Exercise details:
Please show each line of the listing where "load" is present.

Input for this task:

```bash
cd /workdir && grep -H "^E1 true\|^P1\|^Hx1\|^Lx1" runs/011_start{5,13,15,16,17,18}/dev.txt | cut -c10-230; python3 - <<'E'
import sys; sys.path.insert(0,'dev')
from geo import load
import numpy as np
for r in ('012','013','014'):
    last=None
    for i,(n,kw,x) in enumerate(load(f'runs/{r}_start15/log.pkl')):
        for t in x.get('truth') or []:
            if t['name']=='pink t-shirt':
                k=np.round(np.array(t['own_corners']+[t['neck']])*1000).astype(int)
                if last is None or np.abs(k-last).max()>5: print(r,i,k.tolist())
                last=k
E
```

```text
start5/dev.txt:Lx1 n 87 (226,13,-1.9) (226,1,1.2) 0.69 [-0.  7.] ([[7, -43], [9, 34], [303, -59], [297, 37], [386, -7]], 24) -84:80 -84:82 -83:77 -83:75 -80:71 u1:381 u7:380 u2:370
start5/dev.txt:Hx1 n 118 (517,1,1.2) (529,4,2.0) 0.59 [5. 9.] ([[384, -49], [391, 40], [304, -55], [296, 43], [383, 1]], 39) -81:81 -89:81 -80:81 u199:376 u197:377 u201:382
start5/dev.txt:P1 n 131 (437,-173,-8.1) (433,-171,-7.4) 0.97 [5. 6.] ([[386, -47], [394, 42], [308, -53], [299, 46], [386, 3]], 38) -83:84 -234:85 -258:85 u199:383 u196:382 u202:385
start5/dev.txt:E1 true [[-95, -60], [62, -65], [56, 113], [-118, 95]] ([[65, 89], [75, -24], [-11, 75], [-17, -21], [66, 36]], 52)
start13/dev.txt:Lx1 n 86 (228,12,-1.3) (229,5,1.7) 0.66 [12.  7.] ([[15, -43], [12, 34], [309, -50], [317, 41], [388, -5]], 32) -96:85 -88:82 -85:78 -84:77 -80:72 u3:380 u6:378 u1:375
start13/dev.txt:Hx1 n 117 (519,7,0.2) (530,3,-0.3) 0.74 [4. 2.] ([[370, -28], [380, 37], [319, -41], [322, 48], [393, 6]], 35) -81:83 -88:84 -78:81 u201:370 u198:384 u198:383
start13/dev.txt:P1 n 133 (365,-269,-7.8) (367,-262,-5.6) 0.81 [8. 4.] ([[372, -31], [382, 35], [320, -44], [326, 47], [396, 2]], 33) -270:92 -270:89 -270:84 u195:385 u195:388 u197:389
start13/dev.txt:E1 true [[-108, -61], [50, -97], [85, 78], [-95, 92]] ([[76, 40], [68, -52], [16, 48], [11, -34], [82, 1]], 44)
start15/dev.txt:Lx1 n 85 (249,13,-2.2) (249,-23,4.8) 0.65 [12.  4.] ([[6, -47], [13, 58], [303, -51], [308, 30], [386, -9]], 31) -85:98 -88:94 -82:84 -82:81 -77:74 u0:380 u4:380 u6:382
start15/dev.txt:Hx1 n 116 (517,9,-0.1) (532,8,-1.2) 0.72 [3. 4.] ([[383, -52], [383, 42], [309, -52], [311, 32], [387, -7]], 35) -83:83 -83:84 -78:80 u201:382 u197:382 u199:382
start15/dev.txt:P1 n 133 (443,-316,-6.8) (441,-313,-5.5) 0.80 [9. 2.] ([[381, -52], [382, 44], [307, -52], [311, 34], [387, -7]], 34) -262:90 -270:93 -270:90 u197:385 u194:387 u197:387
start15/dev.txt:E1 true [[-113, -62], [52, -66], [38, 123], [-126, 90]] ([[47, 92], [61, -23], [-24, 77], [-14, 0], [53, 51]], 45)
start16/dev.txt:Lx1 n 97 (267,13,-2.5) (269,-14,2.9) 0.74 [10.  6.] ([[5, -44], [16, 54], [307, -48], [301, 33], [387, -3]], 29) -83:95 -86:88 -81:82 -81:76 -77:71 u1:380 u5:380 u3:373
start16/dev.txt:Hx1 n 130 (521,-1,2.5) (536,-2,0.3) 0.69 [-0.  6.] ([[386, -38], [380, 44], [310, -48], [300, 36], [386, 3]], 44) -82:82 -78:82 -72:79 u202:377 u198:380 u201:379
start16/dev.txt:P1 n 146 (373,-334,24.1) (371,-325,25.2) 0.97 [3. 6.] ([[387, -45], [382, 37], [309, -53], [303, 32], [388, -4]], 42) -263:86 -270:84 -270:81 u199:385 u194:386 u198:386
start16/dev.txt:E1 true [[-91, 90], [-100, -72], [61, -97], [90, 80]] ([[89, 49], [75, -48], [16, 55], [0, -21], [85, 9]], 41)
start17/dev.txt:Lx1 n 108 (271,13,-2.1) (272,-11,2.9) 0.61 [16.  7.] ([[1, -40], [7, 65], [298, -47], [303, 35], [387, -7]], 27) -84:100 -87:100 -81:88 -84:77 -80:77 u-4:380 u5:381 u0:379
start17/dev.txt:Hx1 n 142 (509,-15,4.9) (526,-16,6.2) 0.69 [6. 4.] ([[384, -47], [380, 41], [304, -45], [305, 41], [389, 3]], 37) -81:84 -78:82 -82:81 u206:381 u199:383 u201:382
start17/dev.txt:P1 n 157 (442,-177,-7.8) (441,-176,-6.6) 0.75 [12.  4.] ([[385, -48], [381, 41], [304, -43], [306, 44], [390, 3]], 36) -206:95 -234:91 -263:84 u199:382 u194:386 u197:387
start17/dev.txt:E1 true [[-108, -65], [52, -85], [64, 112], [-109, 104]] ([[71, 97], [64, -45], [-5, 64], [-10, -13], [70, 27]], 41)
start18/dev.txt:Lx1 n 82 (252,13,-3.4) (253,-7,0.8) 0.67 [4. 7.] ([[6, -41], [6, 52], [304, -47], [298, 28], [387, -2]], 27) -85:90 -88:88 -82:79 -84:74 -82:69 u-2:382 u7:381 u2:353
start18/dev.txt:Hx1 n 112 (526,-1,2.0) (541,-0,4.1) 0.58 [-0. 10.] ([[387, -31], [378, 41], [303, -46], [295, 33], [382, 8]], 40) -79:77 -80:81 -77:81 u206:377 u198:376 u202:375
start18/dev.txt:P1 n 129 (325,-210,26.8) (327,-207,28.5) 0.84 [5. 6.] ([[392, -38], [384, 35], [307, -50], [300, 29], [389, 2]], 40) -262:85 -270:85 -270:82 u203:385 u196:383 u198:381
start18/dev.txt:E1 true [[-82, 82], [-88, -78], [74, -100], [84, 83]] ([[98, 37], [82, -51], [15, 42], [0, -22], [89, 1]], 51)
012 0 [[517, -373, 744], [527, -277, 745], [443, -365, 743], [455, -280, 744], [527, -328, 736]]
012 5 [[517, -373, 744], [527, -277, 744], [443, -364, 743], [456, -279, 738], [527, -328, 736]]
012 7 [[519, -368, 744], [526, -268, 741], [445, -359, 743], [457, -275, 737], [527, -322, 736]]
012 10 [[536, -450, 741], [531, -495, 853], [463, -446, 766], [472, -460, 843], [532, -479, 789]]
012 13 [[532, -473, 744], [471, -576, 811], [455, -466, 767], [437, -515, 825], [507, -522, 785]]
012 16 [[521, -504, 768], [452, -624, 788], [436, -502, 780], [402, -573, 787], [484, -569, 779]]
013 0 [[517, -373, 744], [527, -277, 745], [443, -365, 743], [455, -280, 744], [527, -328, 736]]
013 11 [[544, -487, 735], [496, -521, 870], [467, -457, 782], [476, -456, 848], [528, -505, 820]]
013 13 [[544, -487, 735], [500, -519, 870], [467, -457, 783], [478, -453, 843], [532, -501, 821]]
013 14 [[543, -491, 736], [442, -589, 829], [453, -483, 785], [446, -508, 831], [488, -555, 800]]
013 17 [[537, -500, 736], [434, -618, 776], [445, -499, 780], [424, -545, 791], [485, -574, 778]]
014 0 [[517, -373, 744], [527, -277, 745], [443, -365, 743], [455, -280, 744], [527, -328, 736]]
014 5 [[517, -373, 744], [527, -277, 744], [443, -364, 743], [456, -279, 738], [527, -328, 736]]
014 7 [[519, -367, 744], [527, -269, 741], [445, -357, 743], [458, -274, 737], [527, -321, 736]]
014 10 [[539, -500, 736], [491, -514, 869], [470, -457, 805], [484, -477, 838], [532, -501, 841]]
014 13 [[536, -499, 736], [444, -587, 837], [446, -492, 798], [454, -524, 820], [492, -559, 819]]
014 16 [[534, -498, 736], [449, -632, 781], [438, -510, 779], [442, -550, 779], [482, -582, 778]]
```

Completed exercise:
from geo import load
    for i,(n,kw,x) in enumerate(load(f'runs/{r}_start15/log.pkl')):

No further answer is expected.